Crítica 08 abr de 2025
POR DIANA CUéLLAR LEDESMA
La aldea de Al Madam enterrada, sede donde se presentó la pieza sonora "A Wandering Breeze" (2025) de Raven Chacon. Imagen cortesía de la Bienal de Sharjah
La 16ª edición de la Bienal de Sharjah, curada por cinco mujeres del sur global, desafía el modelo eurocéntrico. Con «to carry» como eje, explora migración, memoria y resistencia a través de 200 artistas en 17 sedes, privilegiando prácticas colectivas y epistemologías no occidentales.
La Bienal de Sharjah, en los Emiratos Árabes Unidos, forma parte de lo que Rafal Niemojewski llama el “nuevo modelo” de bienales.[1] El concepto alude al descentramiento de estas grandes citas culturales que, teniendo como punto de inflexión la primera Bienal de La Habana, en 1984, comenzaron a celebrarse en emplazamientos geopolíticos periféricos. Bajo esta perspectiva, uno de los aportes más significativos de Sharjah, desde la fundación de su bienal en 1993, consiste en ser una cita para el arte contemporáneo en la dilatada región Medio Oriente-Sudeste Asiático, generando y fortaleciendo redes intelectuales regionales y consolidando la proyección internacional del arte de esa parte del globo.
En su edición 16ᵃ, la bienal fue curada por un equipo de cinco mujeres: Alia Swastika, Amal Khalaf, Megan Tamati-Quennell, Natasha Ginwala y Zeynep Öz. Con excepción de Tamati- Quenenel, especialista en arte maorí, nacida y asentada en Nueva Zelanda, todas viven y trabajan a caballo entre Europa (Países Bajos, Reino Unido y Berlín) y sus contextos de origen en el llamado “sur global” (Indonesia, India y Turquía). El título, to carry [transportar], expande el gesto de desplazar materia de un sitio a otro. El transporte es un proceso que implica cambio, liminalidad, cuidado, memoria, cuerpo y territorio. Citando a las curadoras: «¿Qué implica llevar consigo un hogar, unos antepasados y unas formaciones políticas? Este espíritu de indagación se fusiona con métodos artísticos basados en historias de cambio y movimiento, parentesco intergeneracional, lamento y ritual, pedagogías experimentales, conocimiento de territorios terrestres y marinos […]». Con esto en mente, no es de extrañar que el grueso de la exposición esquive grandes nombres europeos y estadounidenses para centrarse en el arte del Sur Global.

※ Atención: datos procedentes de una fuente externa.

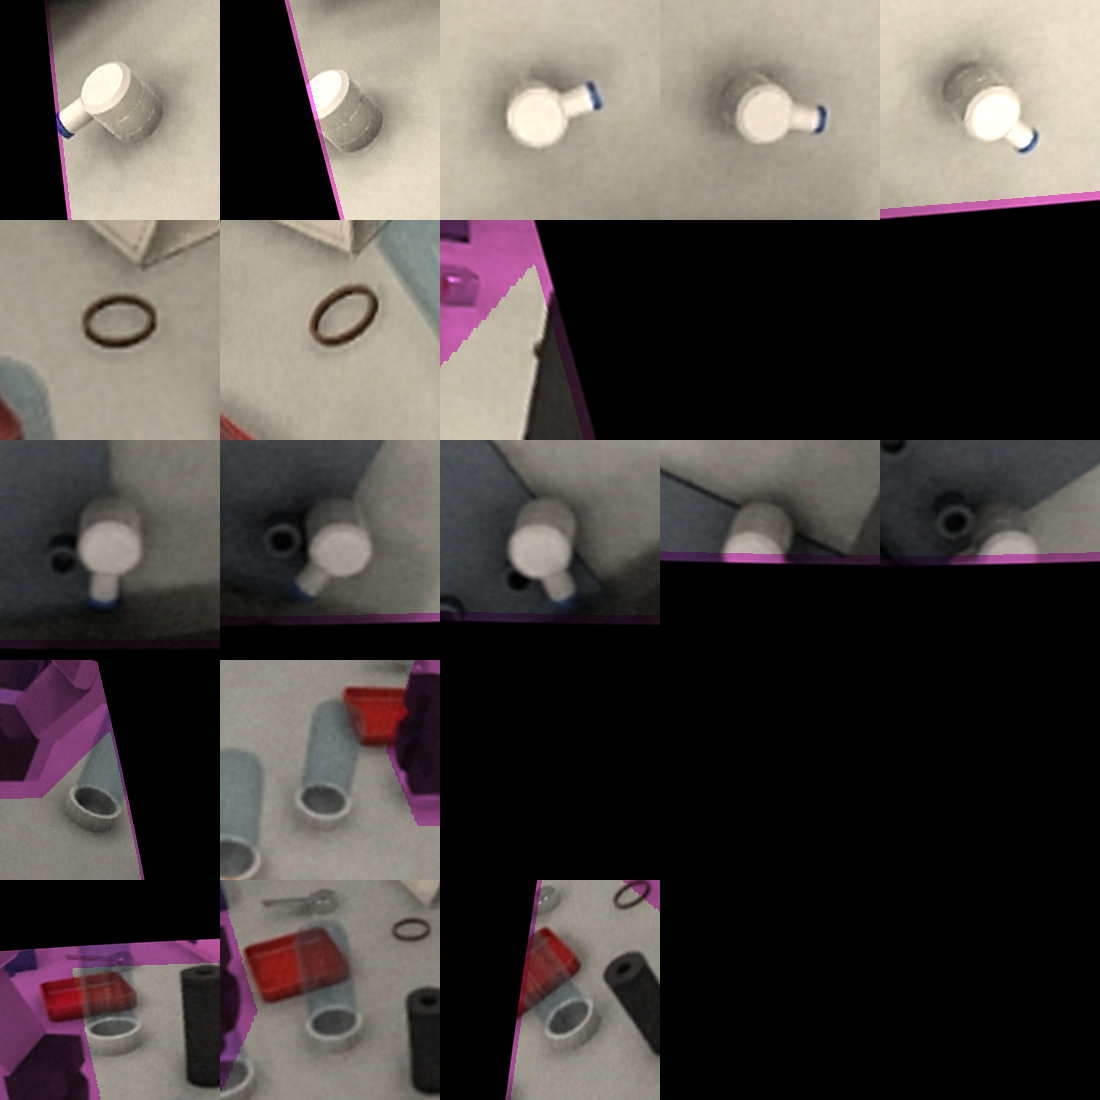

Las curadoras han realizado una propuesta común y, en simultáneo, sus proyectos individuales. Esta estructura establece la posibilidad de ensayar una horizontalidad de voces y formatos que dota a la bienal de un aire experimental, pero en ocasiones pudo ocasionar una falta de cohesión conceptual y de transversalidad para hilvanar las lecturas de más de 650 obras, de alrededor de 200 artistas en 17 sedes a lo largo del emirato. A pesar de ello, la propuesta entraña un riesgo que se agradece y, más que eso, revela un momento de transición en la sensibilidad e intelectualidad de la práctica curatorial.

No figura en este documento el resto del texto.